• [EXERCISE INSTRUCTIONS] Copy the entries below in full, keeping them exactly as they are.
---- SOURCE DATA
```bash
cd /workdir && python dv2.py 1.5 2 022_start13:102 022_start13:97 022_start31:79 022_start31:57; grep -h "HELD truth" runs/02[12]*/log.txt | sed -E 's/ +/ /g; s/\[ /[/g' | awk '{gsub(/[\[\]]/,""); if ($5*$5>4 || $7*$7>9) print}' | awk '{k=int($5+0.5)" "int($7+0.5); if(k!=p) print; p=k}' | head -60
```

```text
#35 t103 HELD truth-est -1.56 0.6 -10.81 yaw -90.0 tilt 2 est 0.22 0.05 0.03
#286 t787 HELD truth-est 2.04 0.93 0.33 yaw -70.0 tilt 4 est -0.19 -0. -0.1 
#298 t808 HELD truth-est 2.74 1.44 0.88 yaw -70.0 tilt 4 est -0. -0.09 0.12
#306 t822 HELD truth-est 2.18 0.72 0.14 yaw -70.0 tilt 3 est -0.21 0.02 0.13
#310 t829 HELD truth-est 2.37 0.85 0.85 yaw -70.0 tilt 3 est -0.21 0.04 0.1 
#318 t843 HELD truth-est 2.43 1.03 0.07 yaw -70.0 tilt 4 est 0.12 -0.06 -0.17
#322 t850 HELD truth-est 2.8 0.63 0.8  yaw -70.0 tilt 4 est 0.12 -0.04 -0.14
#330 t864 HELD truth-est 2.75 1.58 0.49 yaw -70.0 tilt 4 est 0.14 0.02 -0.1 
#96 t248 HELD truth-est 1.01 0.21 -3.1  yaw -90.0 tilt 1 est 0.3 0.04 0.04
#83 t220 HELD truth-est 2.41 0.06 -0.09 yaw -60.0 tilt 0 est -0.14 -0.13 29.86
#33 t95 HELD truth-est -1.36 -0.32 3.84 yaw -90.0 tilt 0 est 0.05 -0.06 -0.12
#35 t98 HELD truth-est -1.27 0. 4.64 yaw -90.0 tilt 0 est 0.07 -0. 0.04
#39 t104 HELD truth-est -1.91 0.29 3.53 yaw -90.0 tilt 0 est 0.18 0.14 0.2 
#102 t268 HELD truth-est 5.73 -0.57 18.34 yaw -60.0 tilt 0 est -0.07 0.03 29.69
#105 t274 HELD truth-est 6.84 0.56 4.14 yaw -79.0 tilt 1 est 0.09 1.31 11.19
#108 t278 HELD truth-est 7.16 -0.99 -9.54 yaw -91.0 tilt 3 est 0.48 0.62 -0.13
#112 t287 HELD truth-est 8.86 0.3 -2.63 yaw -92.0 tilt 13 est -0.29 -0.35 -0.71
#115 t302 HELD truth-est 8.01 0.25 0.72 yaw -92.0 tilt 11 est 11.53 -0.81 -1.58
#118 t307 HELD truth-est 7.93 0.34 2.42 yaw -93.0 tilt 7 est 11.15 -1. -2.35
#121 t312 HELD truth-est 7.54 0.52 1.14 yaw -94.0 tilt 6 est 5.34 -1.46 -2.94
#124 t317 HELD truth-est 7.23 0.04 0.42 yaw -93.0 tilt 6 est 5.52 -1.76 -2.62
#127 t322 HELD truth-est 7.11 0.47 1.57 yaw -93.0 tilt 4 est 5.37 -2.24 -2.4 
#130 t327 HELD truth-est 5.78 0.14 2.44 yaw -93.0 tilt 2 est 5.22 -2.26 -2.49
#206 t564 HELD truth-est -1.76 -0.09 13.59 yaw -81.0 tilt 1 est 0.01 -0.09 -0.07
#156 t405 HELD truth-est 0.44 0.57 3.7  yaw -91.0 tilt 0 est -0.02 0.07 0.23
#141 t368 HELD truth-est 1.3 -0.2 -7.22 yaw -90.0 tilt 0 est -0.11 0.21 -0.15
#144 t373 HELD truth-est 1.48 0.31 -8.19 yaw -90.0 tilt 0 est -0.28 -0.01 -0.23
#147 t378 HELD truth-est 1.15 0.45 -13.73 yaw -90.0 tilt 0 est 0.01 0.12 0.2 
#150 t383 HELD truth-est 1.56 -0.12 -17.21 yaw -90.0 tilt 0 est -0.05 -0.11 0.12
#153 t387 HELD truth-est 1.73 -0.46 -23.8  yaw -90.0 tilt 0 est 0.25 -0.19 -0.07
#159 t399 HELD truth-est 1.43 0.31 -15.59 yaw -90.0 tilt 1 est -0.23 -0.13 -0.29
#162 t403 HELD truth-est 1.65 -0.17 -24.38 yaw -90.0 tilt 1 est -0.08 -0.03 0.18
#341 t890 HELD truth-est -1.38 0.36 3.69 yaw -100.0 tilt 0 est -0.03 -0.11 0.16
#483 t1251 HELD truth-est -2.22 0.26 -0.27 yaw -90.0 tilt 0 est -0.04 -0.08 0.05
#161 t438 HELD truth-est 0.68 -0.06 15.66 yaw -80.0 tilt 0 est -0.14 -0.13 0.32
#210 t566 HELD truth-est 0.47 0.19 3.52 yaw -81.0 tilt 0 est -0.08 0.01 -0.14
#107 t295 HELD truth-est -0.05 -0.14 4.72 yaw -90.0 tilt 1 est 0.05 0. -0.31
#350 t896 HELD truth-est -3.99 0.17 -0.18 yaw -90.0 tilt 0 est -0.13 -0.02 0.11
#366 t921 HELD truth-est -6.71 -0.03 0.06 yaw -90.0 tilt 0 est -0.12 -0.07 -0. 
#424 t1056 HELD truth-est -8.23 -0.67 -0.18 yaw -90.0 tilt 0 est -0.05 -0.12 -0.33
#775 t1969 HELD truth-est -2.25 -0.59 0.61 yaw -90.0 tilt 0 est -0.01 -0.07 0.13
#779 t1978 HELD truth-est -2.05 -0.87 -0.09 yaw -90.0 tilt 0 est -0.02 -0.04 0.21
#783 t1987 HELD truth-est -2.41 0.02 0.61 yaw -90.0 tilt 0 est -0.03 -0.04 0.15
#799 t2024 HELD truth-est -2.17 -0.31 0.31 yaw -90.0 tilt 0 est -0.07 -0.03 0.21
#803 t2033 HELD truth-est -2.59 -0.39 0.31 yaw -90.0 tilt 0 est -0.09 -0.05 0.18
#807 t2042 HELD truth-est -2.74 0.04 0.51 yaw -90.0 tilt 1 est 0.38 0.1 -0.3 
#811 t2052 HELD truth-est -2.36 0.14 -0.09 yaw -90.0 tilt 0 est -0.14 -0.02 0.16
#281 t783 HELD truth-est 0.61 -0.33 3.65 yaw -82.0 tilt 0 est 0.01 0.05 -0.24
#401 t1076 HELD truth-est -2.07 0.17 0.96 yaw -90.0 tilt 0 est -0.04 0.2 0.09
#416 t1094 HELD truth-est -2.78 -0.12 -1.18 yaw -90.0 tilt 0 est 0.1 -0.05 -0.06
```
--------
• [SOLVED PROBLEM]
```bash
cd /workdir && python dv2.py 1.5 2 022_start13:102 022_start13:97 022_start31:79 022_start31:57; grep -h "HELD truth" runs/02[12]*/log.txt | sed -E 's/ +/ /g; s/\[ /[/g' | awk '{gsub(/[\[\]]/,""); if ($5*$5>4 || $7*$7>9) print}' | awk '{k=int($5+0.5)" "int($7+0.5); if(k!=p) print; p=k}' | head -60
```

```text
#35 t103 HELD truth-est -1.56 0.6 -10.81 yaw -90.0 tilt 2 est 0.22 0.05 0.03
#286 t787 HELD truth-est 2.04 0.93 0.33 yaw -70.0 tilt 4 est -0.19 -0. -0.1 
#298 t808 HELD truth-est 2.74 1.44 0.88 yaw -70.0 tilt 4 est -0. -0.09 0.12
#306 t822 HELD truth-est 2.18 0.72 0.14 yaw -70.0 tilt 3 est -0.21 0.02 0.13
#310 t829 HELD truth-est 2.37 0.85 0.85 yaw -70.0 tilt 3 est -0.21 0.04 0.1 
#318 t843 HELD truth-est 2.43 1.03 0.07 yaw -70.0 tilt 4 est 0.12 -0.06 -0.17
#322 t850 HELD truth-est 2.8 0.63 0.8  yaw -70.0 tilt 4 est 0.12 -0.04 -0.14
#330 t864 HELD truth-est 2.75 1.58 0.49 yaw -70.0 tilt 4 est 0.14 0.02 -0.1 
#96 t248 HELD truth-est 1.01 0.21 -3.1  yaw -90.0 tilt 1 est 0.3 0.04 0.04
#83 t220 HELD truth-est 2.41 0.06 -0.09 yaw -60.0 tilt 0 est -0.14 -0.13 29.86
#33 t95 HELD truth-est -1.36 -0.32 3.84 yaw -90.0 tilt 0 est 0.05 -0.06 -0.12
#35 t98 HELD truth-est -1.27 0. 4.64 yaw -90.0 tilt 0 est 0.07 -0. 0.04
#39 t104 HELD truth-est -1.91 0.29 3.53 yaw -90.0 tilt 0 est 0.18 0.14 0.2 
#102 t268 HELD truth-est 5.73 -0.57 18.34 yaw -60.0 tilt 0 est -0.07 0.03 29.69
#105 t274 HELD truth-est 6.84 0.56 4.14 yaw -79.0 tilt 1 est 0.09 1.31 11.19
#108 t278 HELD truth-est 7.16 -0.99 -9.54 yaw -91.0 tilt 3 est 0.48 0.62 -0.13
#112 t287 HELD truth-est 8.86 0.3 -2.63 yaw -92.0 tilt 13 est -0.29 -0.35 -0.71
#115 t302 HELD truth-est 8.01 0.25 0.72 yaw -92.0 tilt 11 est 11.53 -0.81 -1.58
#118 t307 HELD truth-est 7.93 0.34 2.42 yaw -93.0 tilt 7 est 11.15 -1. -2.35
#121 t312 HELD truth-est 7.54 0.52 1.14 yaw -94.0 tilt 6 est 5.34 -1.46 -2.94
#124 t317 HELD truth-est 7.23 0.04 0.42 yaw -93.0 tilt 6 est 5.52 -1.76 -2.62
#127 t322 HELD truth-est 7.11 0.47 1.57 yaw -93.0 tilt 4 est 5.37 -2.24 -2.4 
#130 t327 HELD truth-est 5.78 0.14 2.44 yaw -93.0 tilt 2 est 5.22 -2.26 -2.49
#206 t564 HELD truth-est -1.76 -0.09 13.59 yaw -81.0 tilt 1 est 0.01 -0.09 -0.07
#156 t405 HELD truth-est 0.44 0.57 3.7  yaw -91.0 tilt 0 est -0.02 0.07 0.23
#141 t368 HELD truth-est 1.3 -0.2 -7.22 yaw -90.0 tilt 0 est -0.11 0.21 -0.15
#144 t373 HELD truth-est 1.48 0.31 -8.19 yaw -90.0 tilt 0 est -0.28 -0.01 -0.23
#147 t378 HELD truth-est 1.15 0.45 -13.73 yaw -90.0 tilt 0 est 0.01 0.12 0.2 
#150 t383 HELD truth-est 1.56 -0.12 -17.21 yaw -90.0 tilt 0 est -0.05 -0.11 0.12
#153 t387 HELD truth-est 1.73 -0.46 -23.8  yaw -90.0 tilt 0 est 0.25 -0.19 -0.07
#159 t399 HELD truth-est 1.43 0.31 -15.59 yaw -90.0 tilt 1 est -0.23 -0.13 -0.29
#162 t403 HELD truth-est 1.65 -0.17 -24.38 yaw -90.0 tilt 1 est -0.08 -0.03 0.18
#341 t890 HELD truth-est -1.38 0.36 3.69 yaw -100.0 tilt 0 est -0.03 -0.11 0.16
#483 t1251 HELD truth-est -2.22 0.26 -0.27 yaw -90.0 tilt 0 est -0.04 -0.08 0.05
#161 t438 HELD truth-est 0.68 -0.06 15.66 yaw -80.0 tilt 0 est -0.14 -0.13 0.32
#210 t566 HELD truth-est 0.47 0.19 3.52 yaw -81.0 tilt 0 est -0.08 0.01 -0.14
#107 t295 HELD truth-est -0.05 -0.14 4.72 yaw -90.0 tilt 1 est 0.05 0. -0.31
#350 t896 HELD truth-est -3.99 0.17 -0.18 yaw -90.0 tilt 0 est -0.13 -0.02 0.11
#366 t921 HELD truth-est -6.71 -0.03 0.06 yaw -90.0 tilt 0 est -0.12 -0.07 -0. 
#424 t1056 HELD truth-est -8.23 -0.67 -0.18 yaw -90.0 tilt 0 est -0.05 -0.12 -0.33
#775 t1969 HELD truth-est -2.25 -0.59 0.61 yaw -90.0 tilt 0 est -0.01 -0.07 0.13
#779 t1978 HELD truth-est -2.05 -0.87 -0.09 yaw -90.0 tilt 0 est -0.02 -0.04 0.21
#783 t1987 HELD truth-est -2.41 0.02 0.61 yaw -90.0 tilt 0 est -0.03 -0.04 0.15
#799 t2024 HELD truth-est -2.17 -0.31 0.31 yaw -90.0 tilt 0 est -0.07 -0.03 0.21
#803 t2033 HELD truth-est -2.59 -0.39 0.31 yaw -90.0 tilt 0 est -0.09 -0.05 0.18
#807 t2042 HELD truth-est -2.74 0.04 0.51 yaw -90.0 tilt 1 est 0.38 0.1 -0.3 
#811 t2052 HELD truth-est -2.36 0.14 -0.09 yaw -90.0 tilt 0 est -0.14 -0.02 0.16
#281 t783 HELD truth-est 0.61 -0.33 3.65 yaw -82.0 tilt 0 est 0.01 0.05 -0.24
#401 t1076 HELD truth-est -2.07 0.17 0.96 yaw -90.0 tilt 0 est -0.04 0.2 0.09
#416 t1094 HELD truth-est -2.78 -0.12 -1.18 yaw -90.0 tilt 0 est 0.1 -0.05 -0.06
```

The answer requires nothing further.